“I Want Too Hold Your Hand” by Corinne Viens.
Abstract: Dermatologists perform many minor surgical procedures on patients who are often anxious and/or needle-phobic. The simple act of holding a patient’s hand during the injection of local anesthetic has a calming and therapeutic effect. This essay is the personal experiences of a professional hand holder and her reflections on this service to the patient.
Keywords: minor surgery, surgery, anxiety, needle phobia, hand holding, comfort, dermatology
In the dermatology office where I have worked for nearly twenty years, I often hold the hands of patients while the doctor administers the local anesthesia prior to their procedures or, if they are exceptionally anxious, during the procedure as well. Over the years, I have held the hands of men, women, young and old, from all walks of life including college professors, nurses, and even construction workers! Their secrets are safe with me.
We have often talked about doing a study on hand-holding. I am sure that scientific studies must have been performed, but I can only speak from my personal experiences. There is definitely something to be said for the difference that human touch makes. I cannot tell you how often I am thanked for this gesture. Some of these patients, probably most, have never met me before the office visit, yet they willingly accept my hand and hopefully feel the comfort that is intended.

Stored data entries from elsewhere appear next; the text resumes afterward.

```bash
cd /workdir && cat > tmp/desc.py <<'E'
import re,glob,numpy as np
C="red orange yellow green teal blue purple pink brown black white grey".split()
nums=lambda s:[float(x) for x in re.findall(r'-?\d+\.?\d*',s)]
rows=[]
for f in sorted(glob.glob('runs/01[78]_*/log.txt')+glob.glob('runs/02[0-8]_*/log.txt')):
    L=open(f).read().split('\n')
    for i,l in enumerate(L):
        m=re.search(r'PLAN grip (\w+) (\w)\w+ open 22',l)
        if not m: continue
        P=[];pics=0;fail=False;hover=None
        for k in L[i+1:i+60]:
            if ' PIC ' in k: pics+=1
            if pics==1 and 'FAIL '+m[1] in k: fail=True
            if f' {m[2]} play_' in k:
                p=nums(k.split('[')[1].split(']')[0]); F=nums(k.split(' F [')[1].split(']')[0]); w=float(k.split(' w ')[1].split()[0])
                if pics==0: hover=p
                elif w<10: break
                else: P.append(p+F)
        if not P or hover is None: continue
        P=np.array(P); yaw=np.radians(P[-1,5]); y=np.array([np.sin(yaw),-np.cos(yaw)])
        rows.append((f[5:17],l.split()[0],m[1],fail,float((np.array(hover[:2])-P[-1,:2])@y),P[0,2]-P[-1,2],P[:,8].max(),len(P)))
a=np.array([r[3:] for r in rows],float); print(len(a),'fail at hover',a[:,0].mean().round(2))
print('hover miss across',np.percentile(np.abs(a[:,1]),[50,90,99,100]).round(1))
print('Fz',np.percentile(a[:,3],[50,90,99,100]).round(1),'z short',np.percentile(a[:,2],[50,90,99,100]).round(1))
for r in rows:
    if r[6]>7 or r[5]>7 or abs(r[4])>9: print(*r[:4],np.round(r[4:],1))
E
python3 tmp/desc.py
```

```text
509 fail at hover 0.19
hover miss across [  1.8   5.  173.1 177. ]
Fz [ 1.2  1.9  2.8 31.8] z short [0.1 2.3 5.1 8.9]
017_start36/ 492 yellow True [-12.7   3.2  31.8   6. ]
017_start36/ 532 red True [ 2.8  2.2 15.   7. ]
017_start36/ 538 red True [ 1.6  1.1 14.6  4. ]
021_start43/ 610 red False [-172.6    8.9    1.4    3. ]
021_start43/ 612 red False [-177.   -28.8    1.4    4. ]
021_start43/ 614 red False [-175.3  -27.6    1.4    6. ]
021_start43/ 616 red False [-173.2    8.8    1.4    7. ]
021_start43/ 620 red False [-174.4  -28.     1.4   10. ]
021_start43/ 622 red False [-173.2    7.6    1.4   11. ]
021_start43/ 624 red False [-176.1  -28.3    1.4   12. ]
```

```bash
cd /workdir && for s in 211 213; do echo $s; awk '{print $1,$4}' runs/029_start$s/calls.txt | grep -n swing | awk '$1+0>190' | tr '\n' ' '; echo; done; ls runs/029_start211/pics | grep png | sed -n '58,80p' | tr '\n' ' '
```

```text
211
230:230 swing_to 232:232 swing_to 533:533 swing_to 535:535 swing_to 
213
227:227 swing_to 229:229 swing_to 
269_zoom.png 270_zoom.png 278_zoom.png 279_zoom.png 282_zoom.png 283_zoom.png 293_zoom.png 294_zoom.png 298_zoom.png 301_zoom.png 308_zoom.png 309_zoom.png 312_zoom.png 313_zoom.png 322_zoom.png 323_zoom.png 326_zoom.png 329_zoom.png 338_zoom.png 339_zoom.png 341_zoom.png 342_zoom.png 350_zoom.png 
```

Most patients comment on my “cold hands” and I like to think that I have the warm heart to go with them. Maybe that is my secret weapon to distract them from the sensation of the needle, but it is certainly what I hear most often. Women seem more willing to take my hand than men and are actually much stronger on the “squeeze meter.” I think that men are more concerned that they will hurt me if they squeeze my hand too hard.
I am not exactly sure what may be happening during the experience but I believe with all my heart it makes a difference. Maybe the patients feel like they are not alone in what might be a scary experience for them. Certainly, some people are needle-phobic. Maybe they are trying to transfer the pain out of their body or actually are intently concentrating on holding my hand to distract themselves.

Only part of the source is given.